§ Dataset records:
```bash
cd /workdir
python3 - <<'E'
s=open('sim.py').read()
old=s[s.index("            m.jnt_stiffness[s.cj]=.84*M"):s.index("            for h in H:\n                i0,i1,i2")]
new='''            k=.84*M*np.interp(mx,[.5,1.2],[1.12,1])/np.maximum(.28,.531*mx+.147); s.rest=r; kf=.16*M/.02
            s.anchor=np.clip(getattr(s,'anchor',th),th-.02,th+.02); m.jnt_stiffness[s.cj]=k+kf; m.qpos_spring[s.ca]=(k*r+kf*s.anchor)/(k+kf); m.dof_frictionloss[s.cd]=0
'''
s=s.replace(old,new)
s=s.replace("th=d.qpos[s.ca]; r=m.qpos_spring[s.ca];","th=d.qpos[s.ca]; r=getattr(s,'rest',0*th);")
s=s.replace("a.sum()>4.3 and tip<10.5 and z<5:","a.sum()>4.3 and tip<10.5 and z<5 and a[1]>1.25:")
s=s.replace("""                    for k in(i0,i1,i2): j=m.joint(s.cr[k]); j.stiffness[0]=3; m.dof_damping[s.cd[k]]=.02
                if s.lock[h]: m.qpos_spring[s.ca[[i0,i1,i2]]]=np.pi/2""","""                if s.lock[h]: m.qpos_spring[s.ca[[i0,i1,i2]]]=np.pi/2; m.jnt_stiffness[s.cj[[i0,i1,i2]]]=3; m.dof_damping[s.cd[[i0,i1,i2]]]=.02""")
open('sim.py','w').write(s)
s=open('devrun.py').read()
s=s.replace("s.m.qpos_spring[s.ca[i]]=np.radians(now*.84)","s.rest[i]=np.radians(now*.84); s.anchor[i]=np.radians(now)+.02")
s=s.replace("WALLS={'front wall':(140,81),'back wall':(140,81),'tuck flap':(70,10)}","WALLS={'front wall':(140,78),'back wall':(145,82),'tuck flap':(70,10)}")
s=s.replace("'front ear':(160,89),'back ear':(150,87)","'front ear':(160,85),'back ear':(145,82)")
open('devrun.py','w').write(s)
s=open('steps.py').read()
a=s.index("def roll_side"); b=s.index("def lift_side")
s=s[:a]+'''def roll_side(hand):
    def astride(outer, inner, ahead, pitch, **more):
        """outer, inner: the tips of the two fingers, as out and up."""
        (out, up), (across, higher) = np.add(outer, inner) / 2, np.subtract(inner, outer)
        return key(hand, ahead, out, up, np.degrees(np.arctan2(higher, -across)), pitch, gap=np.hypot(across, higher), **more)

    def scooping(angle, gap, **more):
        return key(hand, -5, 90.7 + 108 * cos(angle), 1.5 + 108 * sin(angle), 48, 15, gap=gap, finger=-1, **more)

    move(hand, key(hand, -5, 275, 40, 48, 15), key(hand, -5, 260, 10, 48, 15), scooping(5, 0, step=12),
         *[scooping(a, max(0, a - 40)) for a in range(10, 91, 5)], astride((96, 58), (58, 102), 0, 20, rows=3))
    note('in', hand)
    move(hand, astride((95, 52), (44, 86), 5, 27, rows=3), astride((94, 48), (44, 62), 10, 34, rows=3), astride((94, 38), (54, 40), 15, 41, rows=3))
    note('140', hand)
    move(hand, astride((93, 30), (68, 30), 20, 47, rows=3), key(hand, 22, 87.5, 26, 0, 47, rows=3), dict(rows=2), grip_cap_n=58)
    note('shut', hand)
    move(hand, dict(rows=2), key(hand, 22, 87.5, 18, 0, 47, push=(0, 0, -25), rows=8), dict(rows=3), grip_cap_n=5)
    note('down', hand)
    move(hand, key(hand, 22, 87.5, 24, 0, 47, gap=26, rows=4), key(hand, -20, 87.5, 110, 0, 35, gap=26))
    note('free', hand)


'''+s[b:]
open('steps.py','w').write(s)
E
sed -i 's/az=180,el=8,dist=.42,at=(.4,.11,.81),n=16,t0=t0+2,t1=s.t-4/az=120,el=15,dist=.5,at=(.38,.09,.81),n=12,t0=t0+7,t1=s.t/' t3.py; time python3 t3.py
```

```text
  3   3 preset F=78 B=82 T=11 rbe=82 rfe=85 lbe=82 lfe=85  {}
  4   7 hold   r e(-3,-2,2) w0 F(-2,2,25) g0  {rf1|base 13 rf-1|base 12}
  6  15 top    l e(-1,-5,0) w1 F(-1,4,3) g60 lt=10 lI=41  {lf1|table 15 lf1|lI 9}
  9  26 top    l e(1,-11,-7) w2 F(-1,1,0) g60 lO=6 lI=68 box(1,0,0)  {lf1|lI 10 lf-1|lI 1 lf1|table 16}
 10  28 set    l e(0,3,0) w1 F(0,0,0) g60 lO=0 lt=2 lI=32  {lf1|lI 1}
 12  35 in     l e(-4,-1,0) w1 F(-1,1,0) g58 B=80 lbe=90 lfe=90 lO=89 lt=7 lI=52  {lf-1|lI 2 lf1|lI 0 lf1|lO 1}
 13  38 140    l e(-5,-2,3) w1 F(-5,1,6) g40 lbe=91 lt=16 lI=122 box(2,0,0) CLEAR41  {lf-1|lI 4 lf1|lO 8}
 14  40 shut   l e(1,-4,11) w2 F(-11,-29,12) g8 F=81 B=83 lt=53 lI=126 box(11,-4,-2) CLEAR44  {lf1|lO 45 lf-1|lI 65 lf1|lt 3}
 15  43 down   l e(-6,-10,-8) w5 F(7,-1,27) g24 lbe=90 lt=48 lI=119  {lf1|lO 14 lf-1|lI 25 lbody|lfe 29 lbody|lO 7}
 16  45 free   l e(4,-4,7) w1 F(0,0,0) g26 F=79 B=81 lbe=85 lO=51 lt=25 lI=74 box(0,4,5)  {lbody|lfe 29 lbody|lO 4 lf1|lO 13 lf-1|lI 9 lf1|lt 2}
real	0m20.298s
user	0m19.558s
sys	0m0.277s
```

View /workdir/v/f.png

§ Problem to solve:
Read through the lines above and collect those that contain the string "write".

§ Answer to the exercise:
open('sim.py','w').write(s)
open('devrun.py','w').write(s)
open('steps.py','w').write(s)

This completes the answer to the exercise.